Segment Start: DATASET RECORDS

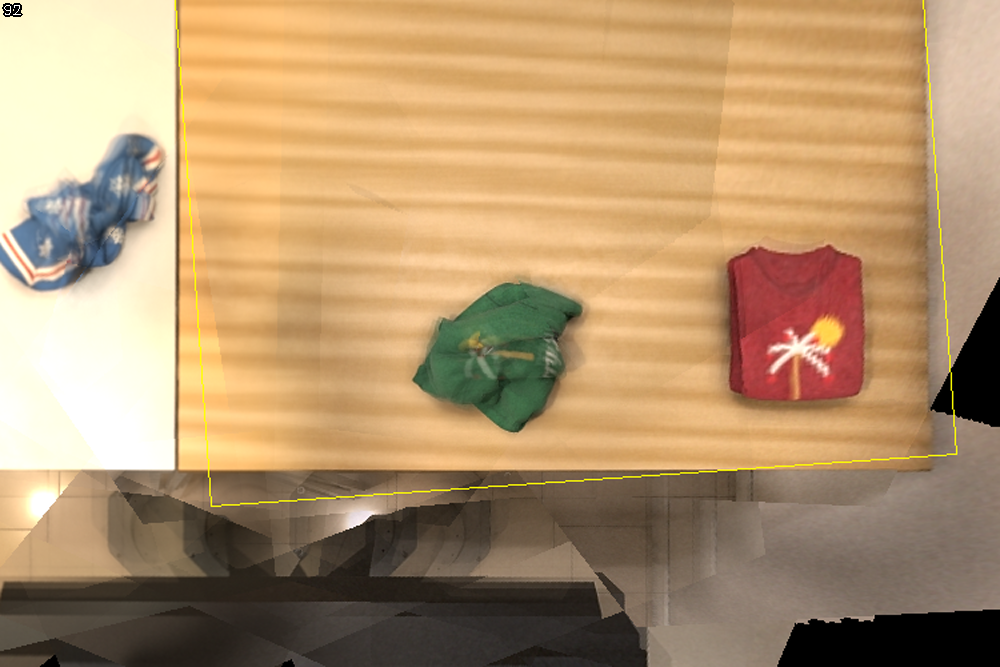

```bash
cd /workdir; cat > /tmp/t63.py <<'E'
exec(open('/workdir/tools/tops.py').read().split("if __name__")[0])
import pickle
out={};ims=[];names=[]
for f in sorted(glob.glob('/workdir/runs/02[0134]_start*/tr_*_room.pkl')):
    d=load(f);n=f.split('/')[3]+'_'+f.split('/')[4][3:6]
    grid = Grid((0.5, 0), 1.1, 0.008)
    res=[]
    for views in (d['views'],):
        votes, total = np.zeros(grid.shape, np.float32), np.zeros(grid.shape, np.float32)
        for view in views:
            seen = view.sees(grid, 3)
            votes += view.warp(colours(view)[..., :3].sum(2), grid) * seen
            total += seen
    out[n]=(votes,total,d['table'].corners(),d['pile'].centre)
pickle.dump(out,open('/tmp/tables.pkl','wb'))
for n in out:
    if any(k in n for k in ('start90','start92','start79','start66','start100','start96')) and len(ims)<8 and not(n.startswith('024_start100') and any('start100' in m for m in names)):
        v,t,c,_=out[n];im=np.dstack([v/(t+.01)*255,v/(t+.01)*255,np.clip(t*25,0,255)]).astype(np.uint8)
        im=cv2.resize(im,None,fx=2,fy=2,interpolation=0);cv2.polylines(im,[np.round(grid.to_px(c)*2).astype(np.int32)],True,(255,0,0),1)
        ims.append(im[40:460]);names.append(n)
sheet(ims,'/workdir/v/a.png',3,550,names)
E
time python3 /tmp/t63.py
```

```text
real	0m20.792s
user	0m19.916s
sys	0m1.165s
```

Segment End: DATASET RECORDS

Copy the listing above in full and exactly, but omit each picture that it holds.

```bash
cd /workdir; cat > /tmp/t63.py <<'E'
exec(open('/workdir/tools/tops.py').read().split("if __name__")[0])
import pickle
out={};ims=[];names=[]
for f in sorted(glob.glob('/workdir/runs/02[0134]_start*/tr_*_room.pkl')):
    d=load(f);n=f.split('/')[3]+'_'+f.split('/')[4][3:6]
    grid = Grid((0.5, 0), 1.1, 0.008)
    res=[]
    for views in (d['views'],):
        votes, total = np.zeros(grid.shape, np.float32), np.zeros(grid.shape, np.float32)
        for view in views:
            seen = view.sees(grid, 3)
            votes += view.warp(colours(view)[..., :3].sum(2), grid) * seen
            total += seen
    out[n]=(votes,total,d['table'].corners(),d['pile'].centre)
pickle.dump(out,open('/tmp/tables.pkl','wb'))
for n in out:
    if any(k in n for k in ('start90','start92','start79','start66','start100','start96')) and len(ims)<8 and not(n.startswith('024_start100') and any('start100' in m for m in names)):
        v,t,c,_=out[n];im=np.dstack([v/(t+.01)*255,v/(t+.01)*255,np.clip(t*25,0,255)]).astype(np.uint8)
        im=cv2.resize(im,None,fx=2,fy=2,interpolation=0);cv2.polylines(im,[np.round(grid.to_px(c)*2).astype(np.int32)],True,(255,0,0),1)
        ims.append(im[40:460]);names.append(n)
sheet(ims,'/workdir/v/a.png',3,550,names)
E
time python3 /tmp/t63.py
```

```text
real	0m20.792s
user	0m19.916s
sys	0m1.165s
```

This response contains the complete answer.